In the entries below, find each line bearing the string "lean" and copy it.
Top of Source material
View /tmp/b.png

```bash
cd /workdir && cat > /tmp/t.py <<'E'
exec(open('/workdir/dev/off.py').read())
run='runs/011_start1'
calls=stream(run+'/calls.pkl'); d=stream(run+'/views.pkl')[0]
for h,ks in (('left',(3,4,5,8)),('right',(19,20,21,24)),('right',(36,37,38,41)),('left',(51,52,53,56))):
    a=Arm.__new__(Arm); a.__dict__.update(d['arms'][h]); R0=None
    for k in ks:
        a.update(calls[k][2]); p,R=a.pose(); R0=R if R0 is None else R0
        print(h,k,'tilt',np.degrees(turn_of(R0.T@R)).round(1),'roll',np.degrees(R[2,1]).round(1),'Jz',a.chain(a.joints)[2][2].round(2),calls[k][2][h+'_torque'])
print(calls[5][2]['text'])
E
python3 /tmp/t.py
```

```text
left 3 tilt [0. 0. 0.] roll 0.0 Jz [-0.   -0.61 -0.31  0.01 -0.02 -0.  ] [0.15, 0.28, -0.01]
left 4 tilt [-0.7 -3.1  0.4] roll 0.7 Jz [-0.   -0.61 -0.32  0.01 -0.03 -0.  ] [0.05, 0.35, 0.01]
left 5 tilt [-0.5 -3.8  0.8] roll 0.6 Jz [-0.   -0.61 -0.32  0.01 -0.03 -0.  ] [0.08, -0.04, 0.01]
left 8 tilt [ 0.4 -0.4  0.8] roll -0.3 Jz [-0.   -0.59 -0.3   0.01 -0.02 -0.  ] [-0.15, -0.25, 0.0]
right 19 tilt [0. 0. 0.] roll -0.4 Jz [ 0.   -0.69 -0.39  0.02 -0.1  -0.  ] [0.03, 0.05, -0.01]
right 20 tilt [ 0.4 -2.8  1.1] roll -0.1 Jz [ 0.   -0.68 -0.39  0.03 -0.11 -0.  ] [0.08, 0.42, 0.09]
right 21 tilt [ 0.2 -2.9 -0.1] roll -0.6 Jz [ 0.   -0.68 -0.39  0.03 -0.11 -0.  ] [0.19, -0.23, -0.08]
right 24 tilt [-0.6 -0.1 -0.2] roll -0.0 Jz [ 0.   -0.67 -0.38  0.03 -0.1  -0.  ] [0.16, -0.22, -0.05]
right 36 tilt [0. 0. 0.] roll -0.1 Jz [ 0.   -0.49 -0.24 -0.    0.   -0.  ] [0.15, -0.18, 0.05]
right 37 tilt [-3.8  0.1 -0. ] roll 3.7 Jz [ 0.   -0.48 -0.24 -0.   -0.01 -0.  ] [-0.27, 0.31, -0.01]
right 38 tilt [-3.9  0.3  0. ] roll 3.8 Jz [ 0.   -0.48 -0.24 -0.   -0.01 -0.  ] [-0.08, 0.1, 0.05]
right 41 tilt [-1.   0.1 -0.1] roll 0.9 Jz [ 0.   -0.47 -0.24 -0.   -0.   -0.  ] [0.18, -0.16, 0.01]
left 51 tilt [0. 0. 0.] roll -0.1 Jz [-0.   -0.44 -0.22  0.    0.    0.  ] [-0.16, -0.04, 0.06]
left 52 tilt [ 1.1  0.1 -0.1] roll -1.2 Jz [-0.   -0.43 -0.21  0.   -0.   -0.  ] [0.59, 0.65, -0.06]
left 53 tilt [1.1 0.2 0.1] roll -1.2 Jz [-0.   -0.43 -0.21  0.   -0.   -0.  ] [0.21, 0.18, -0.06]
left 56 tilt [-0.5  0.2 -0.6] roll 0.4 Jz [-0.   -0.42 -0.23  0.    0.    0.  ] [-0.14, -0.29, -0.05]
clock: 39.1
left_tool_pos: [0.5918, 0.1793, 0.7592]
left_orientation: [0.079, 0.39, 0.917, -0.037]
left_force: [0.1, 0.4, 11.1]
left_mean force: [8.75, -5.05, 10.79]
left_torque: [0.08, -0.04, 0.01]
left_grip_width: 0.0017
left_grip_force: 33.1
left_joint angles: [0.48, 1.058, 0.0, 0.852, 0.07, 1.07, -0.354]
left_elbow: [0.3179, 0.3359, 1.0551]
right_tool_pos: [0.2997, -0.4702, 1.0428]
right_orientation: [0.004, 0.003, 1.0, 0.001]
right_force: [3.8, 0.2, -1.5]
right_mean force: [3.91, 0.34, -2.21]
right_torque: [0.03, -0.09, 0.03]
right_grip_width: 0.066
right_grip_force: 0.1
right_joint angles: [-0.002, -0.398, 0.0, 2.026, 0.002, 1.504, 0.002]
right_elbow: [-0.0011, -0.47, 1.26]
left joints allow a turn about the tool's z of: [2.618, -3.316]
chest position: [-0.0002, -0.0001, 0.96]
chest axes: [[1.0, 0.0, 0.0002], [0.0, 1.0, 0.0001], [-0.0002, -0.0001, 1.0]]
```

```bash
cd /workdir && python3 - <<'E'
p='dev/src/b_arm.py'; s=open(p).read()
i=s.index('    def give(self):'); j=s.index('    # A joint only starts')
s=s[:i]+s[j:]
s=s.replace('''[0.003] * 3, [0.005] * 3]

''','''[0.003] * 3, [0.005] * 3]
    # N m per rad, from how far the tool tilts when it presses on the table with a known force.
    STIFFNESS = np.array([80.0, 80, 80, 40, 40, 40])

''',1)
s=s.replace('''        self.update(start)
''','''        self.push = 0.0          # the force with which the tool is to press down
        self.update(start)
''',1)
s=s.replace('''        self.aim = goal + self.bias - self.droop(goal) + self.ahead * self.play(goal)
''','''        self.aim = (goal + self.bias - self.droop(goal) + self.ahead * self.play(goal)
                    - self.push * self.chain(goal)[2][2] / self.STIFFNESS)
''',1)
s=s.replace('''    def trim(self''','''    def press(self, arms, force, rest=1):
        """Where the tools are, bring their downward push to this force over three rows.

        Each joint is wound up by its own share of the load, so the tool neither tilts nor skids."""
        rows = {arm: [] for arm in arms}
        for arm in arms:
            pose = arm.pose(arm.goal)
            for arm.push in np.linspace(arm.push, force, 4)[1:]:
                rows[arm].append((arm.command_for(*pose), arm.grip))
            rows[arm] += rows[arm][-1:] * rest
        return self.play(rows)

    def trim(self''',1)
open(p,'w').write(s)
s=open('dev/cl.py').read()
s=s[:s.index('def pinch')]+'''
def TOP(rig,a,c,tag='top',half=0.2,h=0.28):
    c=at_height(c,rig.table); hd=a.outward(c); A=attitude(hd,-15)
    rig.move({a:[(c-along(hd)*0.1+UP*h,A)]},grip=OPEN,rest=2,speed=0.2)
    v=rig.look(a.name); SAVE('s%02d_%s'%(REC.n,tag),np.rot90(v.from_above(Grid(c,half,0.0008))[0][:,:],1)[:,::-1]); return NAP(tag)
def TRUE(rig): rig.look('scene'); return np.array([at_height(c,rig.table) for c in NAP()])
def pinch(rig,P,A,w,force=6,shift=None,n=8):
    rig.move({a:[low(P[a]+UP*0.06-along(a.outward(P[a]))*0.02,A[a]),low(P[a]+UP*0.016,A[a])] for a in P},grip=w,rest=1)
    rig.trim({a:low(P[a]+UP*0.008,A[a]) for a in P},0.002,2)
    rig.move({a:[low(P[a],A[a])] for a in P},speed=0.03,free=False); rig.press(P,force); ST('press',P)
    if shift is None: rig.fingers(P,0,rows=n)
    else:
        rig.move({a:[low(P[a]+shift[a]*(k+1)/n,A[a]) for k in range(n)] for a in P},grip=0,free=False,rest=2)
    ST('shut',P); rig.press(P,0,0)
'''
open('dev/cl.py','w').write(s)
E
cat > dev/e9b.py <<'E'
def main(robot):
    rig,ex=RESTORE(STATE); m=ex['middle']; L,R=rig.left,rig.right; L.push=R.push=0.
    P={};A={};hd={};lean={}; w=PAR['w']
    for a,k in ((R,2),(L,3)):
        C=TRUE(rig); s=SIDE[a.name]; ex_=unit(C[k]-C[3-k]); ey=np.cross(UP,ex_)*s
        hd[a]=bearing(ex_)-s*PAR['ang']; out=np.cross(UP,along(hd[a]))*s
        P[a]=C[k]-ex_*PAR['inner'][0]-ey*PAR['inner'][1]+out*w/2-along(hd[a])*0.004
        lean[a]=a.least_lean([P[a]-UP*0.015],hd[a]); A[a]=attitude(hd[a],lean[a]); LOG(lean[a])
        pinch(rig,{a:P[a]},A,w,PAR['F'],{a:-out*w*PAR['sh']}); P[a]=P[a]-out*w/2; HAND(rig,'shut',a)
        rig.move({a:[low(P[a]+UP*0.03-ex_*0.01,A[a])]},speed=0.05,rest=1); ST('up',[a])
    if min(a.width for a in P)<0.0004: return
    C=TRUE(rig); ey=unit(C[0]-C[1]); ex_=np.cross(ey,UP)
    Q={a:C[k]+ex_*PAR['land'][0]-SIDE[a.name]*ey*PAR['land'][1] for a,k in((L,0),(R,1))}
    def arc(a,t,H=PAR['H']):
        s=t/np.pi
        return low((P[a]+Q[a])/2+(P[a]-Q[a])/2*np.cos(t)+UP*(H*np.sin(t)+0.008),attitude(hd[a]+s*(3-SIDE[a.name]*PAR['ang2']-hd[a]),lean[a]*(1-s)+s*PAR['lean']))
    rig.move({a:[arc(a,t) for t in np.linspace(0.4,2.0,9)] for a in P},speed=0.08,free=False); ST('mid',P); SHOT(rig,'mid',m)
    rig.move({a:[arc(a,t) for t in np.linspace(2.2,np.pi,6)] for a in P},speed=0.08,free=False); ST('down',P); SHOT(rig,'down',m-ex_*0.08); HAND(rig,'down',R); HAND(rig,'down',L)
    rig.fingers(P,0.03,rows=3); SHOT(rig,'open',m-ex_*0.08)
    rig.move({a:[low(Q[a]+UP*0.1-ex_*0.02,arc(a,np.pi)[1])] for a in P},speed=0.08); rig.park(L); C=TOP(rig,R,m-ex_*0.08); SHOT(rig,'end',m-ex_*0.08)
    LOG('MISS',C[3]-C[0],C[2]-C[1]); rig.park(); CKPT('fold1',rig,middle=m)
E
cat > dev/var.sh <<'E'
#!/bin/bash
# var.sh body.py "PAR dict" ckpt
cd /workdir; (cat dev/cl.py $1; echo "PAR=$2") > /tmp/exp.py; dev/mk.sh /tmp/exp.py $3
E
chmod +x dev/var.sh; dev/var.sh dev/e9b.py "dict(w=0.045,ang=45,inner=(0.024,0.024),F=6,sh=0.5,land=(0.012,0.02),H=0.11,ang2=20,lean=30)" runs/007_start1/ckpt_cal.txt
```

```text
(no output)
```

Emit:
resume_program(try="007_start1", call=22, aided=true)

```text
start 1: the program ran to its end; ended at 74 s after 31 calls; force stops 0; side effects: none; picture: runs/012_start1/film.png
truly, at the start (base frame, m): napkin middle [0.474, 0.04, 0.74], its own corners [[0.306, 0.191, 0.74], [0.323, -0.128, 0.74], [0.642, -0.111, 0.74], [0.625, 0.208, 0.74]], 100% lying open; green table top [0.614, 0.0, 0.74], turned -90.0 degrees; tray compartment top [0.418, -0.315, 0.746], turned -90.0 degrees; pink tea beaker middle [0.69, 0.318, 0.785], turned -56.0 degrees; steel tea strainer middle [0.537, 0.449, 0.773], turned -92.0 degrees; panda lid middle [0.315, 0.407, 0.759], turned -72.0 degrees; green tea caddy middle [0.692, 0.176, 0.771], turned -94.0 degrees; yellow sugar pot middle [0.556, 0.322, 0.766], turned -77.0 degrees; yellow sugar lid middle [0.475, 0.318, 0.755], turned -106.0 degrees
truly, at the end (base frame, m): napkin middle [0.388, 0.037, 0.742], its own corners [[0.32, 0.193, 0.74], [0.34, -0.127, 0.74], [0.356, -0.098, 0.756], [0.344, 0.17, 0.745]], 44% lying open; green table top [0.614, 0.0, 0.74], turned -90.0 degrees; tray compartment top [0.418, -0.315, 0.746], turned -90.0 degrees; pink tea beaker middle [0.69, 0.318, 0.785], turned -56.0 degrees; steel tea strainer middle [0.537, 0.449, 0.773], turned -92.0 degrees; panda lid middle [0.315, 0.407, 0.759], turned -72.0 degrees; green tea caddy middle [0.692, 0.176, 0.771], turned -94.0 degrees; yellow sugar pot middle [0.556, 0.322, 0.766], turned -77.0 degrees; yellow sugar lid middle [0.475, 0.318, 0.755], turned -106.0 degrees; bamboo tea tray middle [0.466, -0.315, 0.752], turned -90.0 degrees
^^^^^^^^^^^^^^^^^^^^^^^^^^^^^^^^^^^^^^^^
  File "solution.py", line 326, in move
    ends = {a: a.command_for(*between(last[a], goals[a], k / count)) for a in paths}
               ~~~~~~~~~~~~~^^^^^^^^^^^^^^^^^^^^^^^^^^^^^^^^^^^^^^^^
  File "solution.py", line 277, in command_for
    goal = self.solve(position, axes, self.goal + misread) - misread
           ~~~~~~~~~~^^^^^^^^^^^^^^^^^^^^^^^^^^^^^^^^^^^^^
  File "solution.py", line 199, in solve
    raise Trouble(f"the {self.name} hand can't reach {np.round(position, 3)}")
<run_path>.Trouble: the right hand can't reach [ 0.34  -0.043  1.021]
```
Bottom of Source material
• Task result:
    P={};A={};hd={};lean={}; w=PAR['w']
        lean[a]=a.least_lean([P[a]-UP*0.015],hd[a]); A[a]=attitude(hd[a],lean[a]); LOG(lean[a])
        return low((P[a]+Q[a])/2+(P[a]-Q[a])/2*np.cos(t)+UP*(H*np.sin(t)+0.008),attitude(hd[a]+s*(3-SIDE[a.name]*PAR['ang2']-hd[a]),lean[a]*(1-s)+s*PAR['lean']))
chmod +x dev/var.sh; dev/var.sh dev/e9b.py "dict(w=0.045,ang=45,inner=(0.024,0.024),F=6,sh=0.5,land=(0.012,0.02),H=0.11,ang2=20,lean=30)" runs/007_start1/ckpt_cal.txt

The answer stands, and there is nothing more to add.